Number Stations

So what’s the deal with number stations? The shortwave stations that play series of numbers on loops continuously?

Are they really the government’s way of communicating with it’s spies abroad, or simply some goofballs that want to hear looped series of numbers while they sleep?

I admit, I didn’t know about them until one turned up on the tv show LOST.

Been here done this many times on here.

http://boards.straightdope.com/sdmb/showthread.php?t=290250&highlight=Number+Stations

If you don’t like clicking links, nobody who does know has come forward yet, and everyone else is simply speculating.

It seems likely that they are information beacons for field operatives (either governmental or drug-financed) with one-time pads, but they could also be a ruse or a joke.

Interestingly, the one-time pad has been proven absolutely secure as long as the implementation is ideal. That is, no key can ever be reused. It is damned hard to accomplish that in practice, however.

Of course, this proof assumes that the pad is secret (only known to the encryptor and decryptor), which is sort of a strange assumption when you’re broadcasting it in cleartext.

Uh, what?

Presumably, it works like this: The pad is a list of numbers to subtract from the encoded numbers being sent out on the radio frequency. There are precisely two copies of this pad in existence anywhere: The sending station has one and the agent has one. As the station sends out numbers for that operative (at a specified time and frequency) the agent applies the pad and gets the cleartext, which can then be decoded. The pad must be destroyed at both ends once it is used, and that sequence of numbers can never be reused.

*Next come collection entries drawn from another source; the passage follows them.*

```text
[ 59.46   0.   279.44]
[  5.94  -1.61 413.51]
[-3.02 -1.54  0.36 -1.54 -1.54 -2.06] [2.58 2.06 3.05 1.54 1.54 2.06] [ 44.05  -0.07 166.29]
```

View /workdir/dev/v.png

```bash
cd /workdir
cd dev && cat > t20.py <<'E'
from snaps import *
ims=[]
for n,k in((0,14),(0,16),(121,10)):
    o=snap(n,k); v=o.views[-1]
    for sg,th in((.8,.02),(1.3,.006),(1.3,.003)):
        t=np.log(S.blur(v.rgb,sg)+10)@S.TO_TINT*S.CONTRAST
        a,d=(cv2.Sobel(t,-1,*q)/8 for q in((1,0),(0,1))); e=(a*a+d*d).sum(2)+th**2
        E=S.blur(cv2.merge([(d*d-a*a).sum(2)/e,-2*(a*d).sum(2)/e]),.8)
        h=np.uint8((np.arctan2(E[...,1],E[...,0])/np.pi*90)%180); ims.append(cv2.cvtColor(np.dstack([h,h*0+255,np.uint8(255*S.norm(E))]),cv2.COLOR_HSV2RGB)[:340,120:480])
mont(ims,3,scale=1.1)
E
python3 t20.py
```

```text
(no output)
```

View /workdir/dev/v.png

It is known that this is absolutely secure. Claude Shannon proved it decades ago. It is, however, usually impractical, because the key must be at least as long as all the cryptext ever sent on that channel.

Oh, sorry, I misunderstood, braindead today. I thought you meant that they were sending out new pads, not using existing ones to send information (stupid idea, I agree; I don’t know why I read you that way). I know the OTP is secure when correctly used.

To be fair, they could be sending out new keys using that method: The field agent is told to tune in to a specific frequency and use his pad to decrypt the stream of numbers he hears, which then becomes a 128-bit key for the symmetric-key cipher he’s using on his laptop.

But that’s Rube Goldberg-esque.

Using a one-time pad to send a key is a reliable yet fallible procedure. If anybody has got hold of the one-time pad, you’re shot, whether your communication is a new key or “attack at dawn”. (If the new key is encrypted by a less secure method, you’ve added another layer of confusion, but not something that can defeat cryptoanalysis. Unless the new key relies on its own one-time pad, etc.)

Precisely. One-time pads aren’t used much in cryptography because they are horribly impractical to deploy on a large scale, and there are good algorithms that aren’t as theoretically secure but are more than secure enough and worlds more practical.